25. März 2019

Eigentlichkeiten

Im Wikipediaeintrag über Adornos Werk ›Jargon der Eigentlichkeit‹ ist zu lesen:

Der Jargon fungiere als „Kennmarke vergesellschafteter Erwähltheit", edel und anheimelnd in eins; Untersprache als Obersprache; der Jargon verwende "marktgängige Edelsubstantive", Worte die "klingen als ob sie Höheres sagten, als was sie bedeuten", die sakral sind ohne sakralen Gehalt, Effekt sind als Wirkung ohne Ursache, die ein "nicht vorhandenes Geheimnis" vorgeben, die eine "Himmelfahrt des Wortes, als wäre der Segen von oben in ihm zu lesen" suggerieren, ein "ständiges Tremolo" und eine "präfabrizierte Ergriffenheit".

Weiter steht da:


Als formalen Charakter des Jargons bezeichnet Adorno eine rhetorische Praxis, die durch Kontext, Wortwahl und Tonfall die Worte als das Eigentliche, existentiell nicht mehr Hinterfragbare, erscheinen lassen und die die kritische Prüfung ihres Gehalts verhindert.

Eigentlich ging es Adorno in seinem Werk eher um Heidegger und dessen ›Sein und Zeit‹, welches er scharf kritisierte, auch weil er die Auswirkungen auf die bundesdeutsche Nachkriegsgesellschaft erkannt zu haben glaubte.

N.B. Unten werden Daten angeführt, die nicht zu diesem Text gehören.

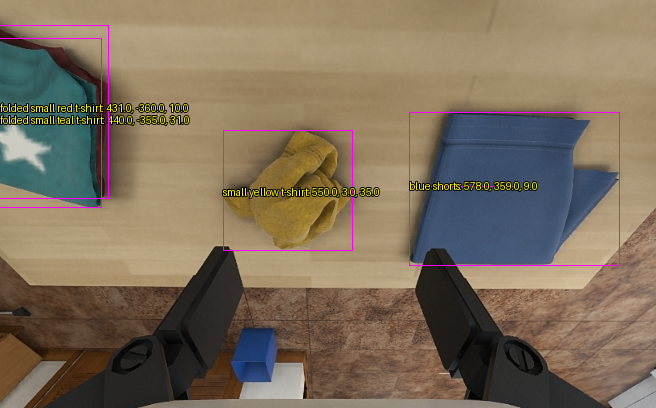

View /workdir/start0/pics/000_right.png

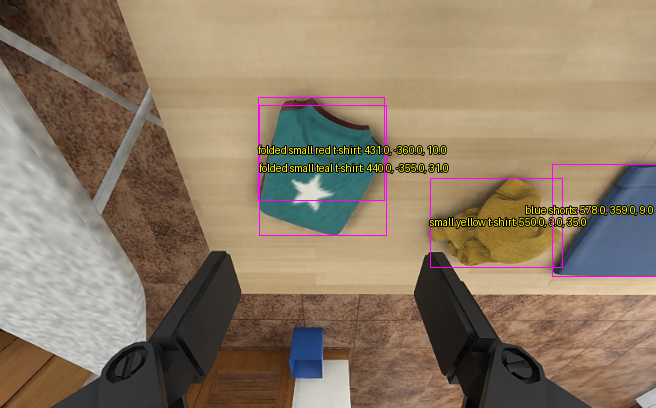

Liest man diese Zeilen heute, so wird doch sehr deutlich, dass der heutige Jargon der politischen Korrektheit, in all seinen Facetten – von Gender- bis Ökosprache, Nachhaltigkeit-, Klimawandel- und EU-Narrative nicht zu vergessen – sich genauso beschreiben ließe. Ein riesiger Berg von Worten hat sich angehäuft, die eine kritische Prüfung ihres Gehaltes nicht zulassen.

Tja, die Zeiten ändert sich, die Dinge offensichtlich nicht wesentlich. Es verändern sich zwar Farbe und Geruch, die Vorzeichen, die Attribute, doch eigentlich bleibt alles gleich, in diesem Land.

1 Kommentar :

  1. Analyse und Gegenmaßnahmen sind trefflich zu unterscheiden. Adorno hatte stets einen Blickwinkel, der Dinge zum Vorschein brachte, die durchaus wirkmächtig sind. Und die Funktion des Jargons, eben als Eingeweihter quasi zum Sprecher einer Gemeinschaft zu werden, ist durchaus eine messerscharfe Analyse - wie wohl sie eine gewisse Abstraktionsebene adressiert. Ist es eine Gefahr für den gesellschaftlichen Diskurs und das eigene Denken?

    Ich denke ja, es ist eine weitere Facette im Kontext der Orwell'schen Sprachmanipulation. Dabei ist es weit weniger bedeutsam, ob es sich hier um bewusste Manipulationen zur Diskurshoheit handelt, oder ob sich ein Jargon aus einer Eigendynamik etabliert: Die Wirkungen ähneln sich. Was aber folgt aus der Analyse? Das Bewusstwerden von Worthülsen und subtiler Vereinnahmung bricht den Bann. Es ist wie das Erkennen des Kaisers neuer Kleider. Man macht sie sichtbar ... oder erkennt dessen nicht-substanzielle Natur.

    Aber Vorsicht: Nicht jedes Sprachspiel wird darum entwertet, sondern kann zurück geführt werden auf den eigentlichen Zweck: Die Vermittlung von bedeutsamen Inhalten.